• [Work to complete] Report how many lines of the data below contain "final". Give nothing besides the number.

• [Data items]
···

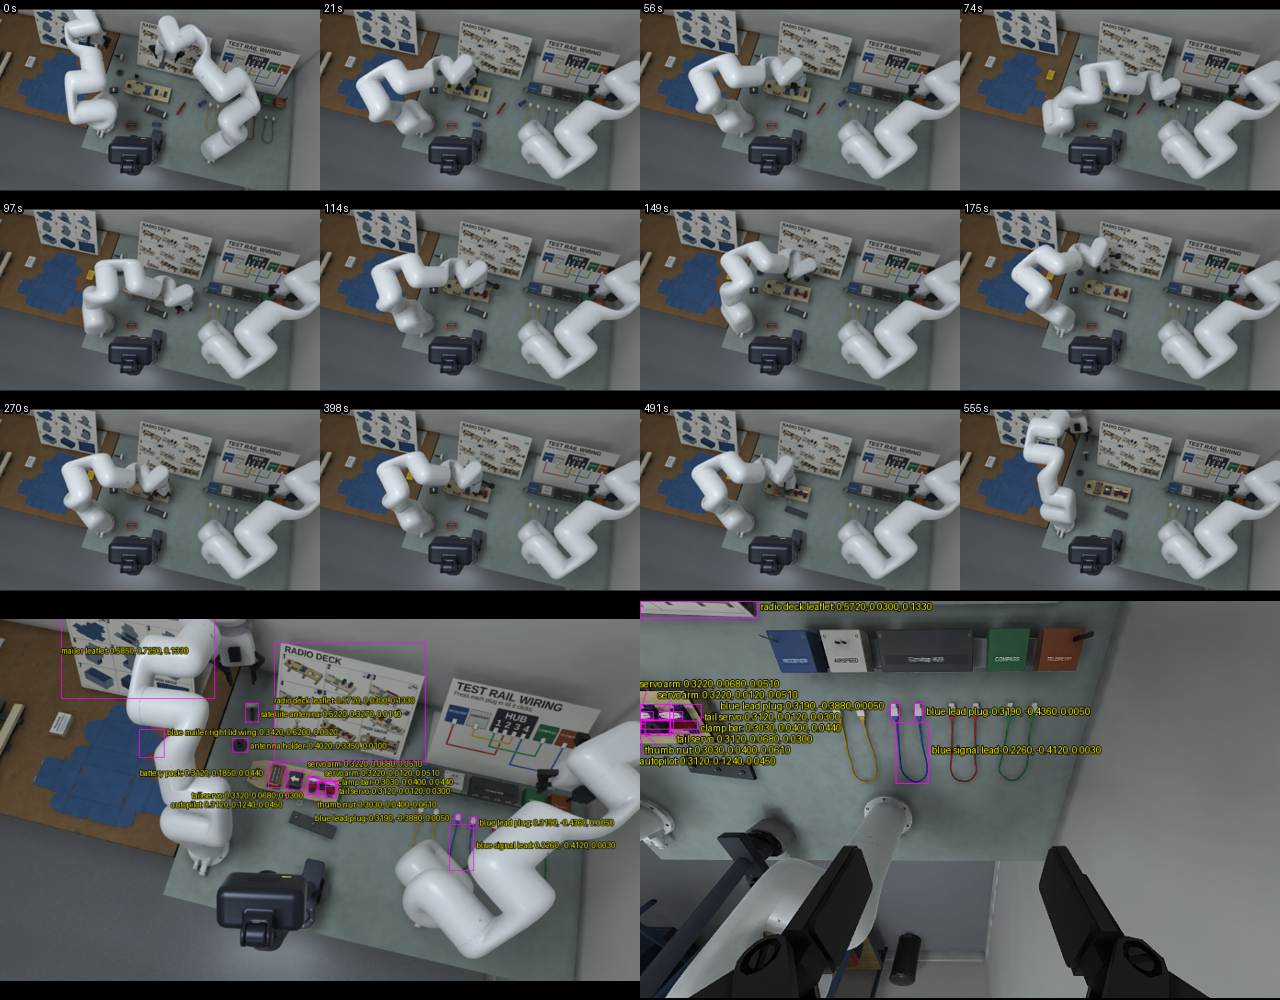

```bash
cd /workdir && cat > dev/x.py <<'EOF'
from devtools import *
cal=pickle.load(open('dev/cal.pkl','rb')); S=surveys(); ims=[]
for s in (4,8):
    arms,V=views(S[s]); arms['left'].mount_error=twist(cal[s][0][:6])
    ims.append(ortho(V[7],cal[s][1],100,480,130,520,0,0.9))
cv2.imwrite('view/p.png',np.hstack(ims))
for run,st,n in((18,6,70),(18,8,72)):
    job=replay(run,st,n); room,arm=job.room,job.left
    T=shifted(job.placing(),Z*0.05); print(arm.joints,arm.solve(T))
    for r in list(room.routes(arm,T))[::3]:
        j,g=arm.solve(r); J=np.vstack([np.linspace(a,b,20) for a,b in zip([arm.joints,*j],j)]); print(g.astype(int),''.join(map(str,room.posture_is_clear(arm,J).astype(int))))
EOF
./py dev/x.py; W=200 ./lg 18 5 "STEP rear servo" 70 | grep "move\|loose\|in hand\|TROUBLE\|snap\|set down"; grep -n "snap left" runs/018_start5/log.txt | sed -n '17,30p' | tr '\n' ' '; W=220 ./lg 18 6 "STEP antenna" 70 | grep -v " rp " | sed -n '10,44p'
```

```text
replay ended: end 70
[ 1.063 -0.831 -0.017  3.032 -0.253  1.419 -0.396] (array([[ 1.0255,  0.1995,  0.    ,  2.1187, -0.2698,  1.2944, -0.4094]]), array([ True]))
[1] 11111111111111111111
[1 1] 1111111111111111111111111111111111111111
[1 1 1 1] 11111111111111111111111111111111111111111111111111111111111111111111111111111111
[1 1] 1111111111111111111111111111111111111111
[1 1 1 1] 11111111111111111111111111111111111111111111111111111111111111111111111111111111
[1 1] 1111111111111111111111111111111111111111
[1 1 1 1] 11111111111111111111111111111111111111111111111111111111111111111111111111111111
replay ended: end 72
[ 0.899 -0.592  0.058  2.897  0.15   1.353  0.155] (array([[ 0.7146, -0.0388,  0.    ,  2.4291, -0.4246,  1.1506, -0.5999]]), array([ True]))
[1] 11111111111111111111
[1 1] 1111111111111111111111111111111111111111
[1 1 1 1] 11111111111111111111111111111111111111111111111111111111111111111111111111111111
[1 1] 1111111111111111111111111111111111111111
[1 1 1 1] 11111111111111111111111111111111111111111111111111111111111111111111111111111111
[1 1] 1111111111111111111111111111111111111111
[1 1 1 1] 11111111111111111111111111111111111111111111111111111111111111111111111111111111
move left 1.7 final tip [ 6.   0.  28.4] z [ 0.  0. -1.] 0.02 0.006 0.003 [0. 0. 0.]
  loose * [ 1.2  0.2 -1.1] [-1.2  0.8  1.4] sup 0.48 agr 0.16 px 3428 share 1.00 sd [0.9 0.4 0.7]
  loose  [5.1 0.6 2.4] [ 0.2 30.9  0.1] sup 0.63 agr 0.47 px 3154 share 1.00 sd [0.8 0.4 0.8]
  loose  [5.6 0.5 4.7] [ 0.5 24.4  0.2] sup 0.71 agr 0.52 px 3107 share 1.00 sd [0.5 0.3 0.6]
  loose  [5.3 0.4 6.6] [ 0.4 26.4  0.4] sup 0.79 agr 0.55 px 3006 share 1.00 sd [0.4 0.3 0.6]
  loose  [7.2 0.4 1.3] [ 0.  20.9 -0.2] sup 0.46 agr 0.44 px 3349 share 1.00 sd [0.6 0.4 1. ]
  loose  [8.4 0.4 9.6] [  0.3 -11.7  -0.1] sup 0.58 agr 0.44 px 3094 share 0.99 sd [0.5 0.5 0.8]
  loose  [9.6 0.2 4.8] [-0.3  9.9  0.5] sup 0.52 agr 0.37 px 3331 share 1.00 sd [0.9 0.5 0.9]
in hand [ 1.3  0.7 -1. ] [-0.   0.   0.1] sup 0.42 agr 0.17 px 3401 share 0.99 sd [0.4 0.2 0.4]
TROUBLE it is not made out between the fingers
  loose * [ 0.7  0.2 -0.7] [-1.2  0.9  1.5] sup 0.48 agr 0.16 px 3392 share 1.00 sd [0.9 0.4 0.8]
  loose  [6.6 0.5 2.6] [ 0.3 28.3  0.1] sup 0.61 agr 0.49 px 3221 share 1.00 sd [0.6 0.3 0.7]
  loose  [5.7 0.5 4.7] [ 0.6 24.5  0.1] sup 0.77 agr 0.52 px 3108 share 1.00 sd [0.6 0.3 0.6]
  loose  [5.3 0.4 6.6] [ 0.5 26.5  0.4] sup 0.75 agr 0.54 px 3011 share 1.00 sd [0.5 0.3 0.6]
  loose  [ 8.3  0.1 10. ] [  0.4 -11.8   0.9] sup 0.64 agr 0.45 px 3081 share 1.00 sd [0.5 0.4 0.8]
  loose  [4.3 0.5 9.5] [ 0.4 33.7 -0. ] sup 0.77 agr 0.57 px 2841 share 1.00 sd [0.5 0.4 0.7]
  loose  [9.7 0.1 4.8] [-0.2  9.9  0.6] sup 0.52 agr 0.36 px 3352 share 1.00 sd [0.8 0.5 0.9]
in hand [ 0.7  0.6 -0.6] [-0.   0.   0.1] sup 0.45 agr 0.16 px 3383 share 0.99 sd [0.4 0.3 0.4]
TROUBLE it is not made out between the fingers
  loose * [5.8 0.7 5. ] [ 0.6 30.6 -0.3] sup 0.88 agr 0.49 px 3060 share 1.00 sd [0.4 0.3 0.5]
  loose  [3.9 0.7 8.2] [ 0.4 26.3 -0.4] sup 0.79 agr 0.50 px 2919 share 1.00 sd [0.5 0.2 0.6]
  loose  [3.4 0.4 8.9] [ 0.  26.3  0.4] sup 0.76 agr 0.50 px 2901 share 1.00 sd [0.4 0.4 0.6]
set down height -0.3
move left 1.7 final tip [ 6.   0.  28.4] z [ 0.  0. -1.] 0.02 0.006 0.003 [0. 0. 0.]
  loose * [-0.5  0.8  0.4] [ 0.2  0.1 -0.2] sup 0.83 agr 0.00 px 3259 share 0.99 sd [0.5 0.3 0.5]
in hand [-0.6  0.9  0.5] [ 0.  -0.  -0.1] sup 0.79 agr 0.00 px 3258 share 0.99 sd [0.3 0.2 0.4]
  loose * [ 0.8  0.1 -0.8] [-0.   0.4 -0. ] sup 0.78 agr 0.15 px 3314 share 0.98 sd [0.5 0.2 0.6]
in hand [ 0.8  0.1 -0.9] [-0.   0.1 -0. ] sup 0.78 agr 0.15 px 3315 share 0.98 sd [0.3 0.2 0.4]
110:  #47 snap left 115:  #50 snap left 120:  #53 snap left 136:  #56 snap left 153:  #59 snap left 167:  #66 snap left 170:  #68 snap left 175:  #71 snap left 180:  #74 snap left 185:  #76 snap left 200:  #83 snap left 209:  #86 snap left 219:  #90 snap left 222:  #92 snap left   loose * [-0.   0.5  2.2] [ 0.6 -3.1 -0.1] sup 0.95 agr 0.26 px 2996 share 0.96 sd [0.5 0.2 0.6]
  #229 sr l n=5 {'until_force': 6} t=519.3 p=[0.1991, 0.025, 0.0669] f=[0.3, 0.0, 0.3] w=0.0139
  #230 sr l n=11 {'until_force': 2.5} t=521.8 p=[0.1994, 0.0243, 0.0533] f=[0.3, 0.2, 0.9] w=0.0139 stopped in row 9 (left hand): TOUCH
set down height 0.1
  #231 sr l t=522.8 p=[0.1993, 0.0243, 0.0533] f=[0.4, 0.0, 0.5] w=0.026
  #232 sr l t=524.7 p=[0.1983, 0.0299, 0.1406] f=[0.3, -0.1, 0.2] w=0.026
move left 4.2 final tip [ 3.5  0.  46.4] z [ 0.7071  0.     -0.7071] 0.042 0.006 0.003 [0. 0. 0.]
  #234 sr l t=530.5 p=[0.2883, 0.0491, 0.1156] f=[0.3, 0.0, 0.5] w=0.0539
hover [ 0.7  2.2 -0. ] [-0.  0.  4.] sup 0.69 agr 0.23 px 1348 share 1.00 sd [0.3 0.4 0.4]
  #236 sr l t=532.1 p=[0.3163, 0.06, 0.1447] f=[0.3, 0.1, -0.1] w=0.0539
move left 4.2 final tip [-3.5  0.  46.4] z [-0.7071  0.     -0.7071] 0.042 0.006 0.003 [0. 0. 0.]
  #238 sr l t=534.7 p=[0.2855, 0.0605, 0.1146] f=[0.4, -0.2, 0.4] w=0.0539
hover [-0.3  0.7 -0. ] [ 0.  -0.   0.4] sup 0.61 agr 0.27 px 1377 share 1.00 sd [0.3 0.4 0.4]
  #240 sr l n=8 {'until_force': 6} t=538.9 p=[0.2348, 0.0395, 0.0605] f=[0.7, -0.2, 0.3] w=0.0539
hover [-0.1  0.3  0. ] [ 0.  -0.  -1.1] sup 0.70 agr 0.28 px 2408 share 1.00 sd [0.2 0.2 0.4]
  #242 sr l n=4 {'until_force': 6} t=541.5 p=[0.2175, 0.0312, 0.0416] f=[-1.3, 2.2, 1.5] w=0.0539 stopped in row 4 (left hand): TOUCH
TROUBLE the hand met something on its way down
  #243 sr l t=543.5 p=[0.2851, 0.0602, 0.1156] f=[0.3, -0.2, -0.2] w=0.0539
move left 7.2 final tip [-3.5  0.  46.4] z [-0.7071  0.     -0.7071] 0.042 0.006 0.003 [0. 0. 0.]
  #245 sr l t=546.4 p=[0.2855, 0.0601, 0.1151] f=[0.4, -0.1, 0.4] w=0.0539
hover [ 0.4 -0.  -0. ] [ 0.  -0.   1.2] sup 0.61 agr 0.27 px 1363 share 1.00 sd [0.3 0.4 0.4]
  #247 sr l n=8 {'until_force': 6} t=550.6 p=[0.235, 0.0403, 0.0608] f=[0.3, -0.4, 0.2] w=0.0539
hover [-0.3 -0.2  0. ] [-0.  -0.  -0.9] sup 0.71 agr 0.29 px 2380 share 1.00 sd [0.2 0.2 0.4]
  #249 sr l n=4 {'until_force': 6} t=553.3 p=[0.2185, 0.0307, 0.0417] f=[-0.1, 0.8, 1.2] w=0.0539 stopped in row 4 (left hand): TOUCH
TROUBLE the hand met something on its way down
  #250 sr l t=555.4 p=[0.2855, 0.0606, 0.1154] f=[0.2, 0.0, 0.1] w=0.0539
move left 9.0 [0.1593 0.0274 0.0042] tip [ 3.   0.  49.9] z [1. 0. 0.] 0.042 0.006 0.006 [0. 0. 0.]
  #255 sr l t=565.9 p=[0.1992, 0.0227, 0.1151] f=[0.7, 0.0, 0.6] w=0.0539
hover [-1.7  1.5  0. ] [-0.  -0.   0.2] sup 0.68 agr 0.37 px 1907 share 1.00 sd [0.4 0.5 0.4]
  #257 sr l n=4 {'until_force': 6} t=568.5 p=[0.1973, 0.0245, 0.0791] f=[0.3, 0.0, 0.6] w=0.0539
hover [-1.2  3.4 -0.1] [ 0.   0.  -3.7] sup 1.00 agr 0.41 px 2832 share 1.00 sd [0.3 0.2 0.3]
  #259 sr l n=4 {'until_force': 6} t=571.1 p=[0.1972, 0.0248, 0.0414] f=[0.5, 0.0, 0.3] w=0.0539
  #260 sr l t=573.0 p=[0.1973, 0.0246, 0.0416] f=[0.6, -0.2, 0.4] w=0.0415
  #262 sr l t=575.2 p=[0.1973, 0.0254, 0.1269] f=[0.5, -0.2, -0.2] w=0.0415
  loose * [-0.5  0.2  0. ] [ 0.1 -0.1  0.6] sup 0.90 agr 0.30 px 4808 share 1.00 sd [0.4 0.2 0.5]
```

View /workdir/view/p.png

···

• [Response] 5